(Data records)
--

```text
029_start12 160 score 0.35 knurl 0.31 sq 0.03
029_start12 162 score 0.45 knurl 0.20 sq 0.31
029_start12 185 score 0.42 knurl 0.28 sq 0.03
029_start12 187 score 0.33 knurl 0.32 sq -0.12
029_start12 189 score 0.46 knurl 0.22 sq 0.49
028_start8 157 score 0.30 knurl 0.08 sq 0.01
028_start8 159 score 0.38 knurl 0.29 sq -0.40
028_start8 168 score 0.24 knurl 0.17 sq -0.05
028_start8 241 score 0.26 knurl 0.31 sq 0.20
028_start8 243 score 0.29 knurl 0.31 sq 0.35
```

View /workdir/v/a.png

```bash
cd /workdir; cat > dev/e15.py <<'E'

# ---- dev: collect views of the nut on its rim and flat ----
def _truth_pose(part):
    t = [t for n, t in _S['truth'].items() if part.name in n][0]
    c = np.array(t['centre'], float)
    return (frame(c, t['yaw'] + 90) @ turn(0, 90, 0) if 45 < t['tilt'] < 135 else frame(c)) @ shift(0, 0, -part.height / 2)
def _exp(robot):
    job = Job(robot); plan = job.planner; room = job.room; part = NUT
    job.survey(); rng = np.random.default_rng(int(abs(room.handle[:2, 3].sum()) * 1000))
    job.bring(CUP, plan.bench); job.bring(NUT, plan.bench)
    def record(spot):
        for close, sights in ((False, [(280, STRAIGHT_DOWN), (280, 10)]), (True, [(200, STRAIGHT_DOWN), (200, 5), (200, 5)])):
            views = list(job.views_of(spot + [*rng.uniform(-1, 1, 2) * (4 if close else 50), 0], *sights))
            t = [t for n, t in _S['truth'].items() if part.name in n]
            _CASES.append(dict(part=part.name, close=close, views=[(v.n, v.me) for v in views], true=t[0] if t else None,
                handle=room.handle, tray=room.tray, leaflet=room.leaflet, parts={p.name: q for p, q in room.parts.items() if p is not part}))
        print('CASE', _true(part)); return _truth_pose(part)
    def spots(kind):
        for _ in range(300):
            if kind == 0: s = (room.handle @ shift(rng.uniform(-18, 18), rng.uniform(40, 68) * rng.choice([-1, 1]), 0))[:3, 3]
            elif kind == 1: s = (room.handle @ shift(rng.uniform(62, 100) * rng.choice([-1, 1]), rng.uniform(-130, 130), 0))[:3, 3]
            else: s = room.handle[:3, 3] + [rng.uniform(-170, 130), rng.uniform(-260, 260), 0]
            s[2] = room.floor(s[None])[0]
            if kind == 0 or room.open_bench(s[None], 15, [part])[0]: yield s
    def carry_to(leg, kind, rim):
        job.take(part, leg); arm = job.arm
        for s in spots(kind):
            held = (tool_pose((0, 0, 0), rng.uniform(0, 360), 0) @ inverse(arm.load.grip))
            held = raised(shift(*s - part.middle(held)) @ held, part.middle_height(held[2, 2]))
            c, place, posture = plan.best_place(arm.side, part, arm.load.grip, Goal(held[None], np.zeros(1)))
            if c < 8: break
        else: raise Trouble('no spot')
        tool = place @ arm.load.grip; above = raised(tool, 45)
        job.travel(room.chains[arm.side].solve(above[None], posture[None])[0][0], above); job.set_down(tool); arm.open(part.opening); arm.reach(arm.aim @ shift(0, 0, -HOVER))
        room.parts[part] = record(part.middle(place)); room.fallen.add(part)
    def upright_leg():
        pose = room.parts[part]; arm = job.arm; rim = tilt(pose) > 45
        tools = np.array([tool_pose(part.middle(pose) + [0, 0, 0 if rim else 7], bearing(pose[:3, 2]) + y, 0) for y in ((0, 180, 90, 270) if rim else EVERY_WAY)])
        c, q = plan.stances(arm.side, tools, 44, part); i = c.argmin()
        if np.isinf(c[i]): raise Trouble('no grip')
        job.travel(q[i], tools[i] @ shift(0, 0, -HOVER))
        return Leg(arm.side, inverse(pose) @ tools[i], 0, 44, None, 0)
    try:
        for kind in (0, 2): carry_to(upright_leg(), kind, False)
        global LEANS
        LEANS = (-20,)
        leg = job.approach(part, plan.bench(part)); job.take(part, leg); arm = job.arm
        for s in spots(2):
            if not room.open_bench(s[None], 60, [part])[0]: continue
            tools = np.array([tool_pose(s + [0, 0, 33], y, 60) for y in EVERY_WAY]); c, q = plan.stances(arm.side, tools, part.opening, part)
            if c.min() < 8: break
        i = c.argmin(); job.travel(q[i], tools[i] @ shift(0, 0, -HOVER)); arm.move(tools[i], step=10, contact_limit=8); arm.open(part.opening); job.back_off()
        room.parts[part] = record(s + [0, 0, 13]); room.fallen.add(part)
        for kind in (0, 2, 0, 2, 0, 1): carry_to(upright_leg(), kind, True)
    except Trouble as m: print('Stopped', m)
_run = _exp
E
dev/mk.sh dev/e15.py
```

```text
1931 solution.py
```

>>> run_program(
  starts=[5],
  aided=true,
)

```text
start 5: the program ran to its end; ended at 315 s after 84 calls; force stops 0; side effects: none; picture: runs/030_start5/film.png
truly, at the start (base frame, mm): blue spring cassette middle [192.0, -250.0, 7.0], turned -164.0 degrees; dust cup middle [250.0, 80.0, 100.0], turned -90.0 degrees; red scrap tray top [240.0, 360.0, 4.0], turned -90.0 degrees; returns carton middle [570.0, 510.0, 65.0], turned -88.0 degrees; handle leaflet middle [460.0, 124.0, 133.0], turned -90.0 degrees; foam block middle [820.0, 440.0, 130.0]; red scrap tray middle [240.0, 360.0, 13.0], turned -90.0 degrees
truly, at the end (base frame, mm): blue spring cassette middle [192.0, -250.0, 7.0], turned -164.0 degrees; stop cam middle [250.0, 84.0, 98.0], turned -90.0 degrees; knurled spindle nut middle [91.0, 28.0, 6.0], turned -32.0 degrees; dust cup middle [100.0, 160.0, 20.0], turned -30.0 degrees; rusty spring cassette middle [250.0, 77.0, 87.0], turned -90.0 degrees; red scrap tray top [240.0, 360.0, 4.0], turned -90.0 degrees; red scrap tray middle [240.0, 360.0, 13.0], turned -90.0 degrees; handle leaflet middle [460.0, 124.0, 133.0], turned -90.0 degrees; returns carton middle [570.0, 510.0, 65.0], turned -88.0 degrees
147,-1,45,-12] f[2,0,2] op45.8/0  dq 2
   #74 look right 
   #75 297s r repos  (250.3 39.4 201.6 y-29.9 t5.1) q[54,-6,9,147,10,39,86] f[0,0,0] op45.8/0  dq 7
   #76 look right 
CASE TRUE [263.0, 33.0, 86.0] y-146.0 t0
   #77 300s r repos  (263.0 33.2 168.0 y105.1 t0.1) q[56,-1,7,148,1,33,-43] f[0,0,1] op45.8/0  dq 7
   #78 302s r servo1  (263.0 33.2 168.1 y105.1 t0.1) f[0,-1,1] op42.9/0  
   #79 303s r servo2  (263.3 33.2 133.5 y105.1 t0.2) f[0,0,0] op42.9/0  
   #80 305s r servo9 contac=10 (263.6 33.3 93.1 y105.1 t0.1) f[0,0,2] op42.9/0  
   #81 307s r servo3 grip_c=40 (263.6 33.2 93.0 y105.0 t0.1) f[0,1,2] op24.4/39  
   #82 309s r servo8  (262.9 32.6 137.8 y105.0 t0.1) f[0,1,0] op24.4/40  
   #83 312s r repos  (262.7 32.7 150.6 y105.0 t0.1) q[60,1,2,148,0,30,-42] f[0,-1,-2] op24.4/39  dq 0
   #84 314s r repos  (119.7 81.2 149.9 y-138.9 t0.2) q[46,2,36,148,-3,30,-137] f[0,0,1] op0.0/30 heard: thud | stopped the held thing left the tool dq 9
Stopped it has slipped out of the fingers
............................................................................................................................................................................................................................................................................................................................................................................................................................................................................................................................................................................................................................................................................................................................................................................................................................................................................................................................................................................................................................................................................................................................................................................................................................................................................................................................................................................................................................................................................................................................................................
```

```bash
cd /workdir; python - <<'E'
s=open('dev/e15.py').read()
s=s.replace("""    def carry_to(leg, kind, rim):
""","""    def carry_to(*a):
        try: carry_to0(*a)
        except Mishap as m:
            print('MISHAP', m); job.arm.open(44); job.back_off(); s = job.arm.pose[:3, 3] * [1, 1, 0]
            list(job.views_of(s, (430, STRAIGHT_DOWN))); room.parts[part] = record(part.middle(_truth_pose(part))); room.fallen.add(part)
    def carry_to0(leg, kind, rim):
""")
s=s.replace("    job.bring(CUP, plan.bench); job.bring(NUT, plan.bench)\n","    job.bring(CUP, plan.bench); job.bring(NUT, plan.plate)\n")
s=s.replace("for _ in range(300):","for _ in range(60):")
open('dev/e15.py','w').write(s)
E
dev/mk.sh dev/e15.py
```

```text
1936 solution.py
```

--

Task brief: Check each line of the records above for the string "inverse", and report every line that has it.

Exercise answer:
            held = (tool_pose((0, 0, 0), rng.uniform(0, 360), 0) @ inverse(arm.load.grip))
        return Leg(arm.side, inverse(pose) @ tools[i], 0, 44, None, 0)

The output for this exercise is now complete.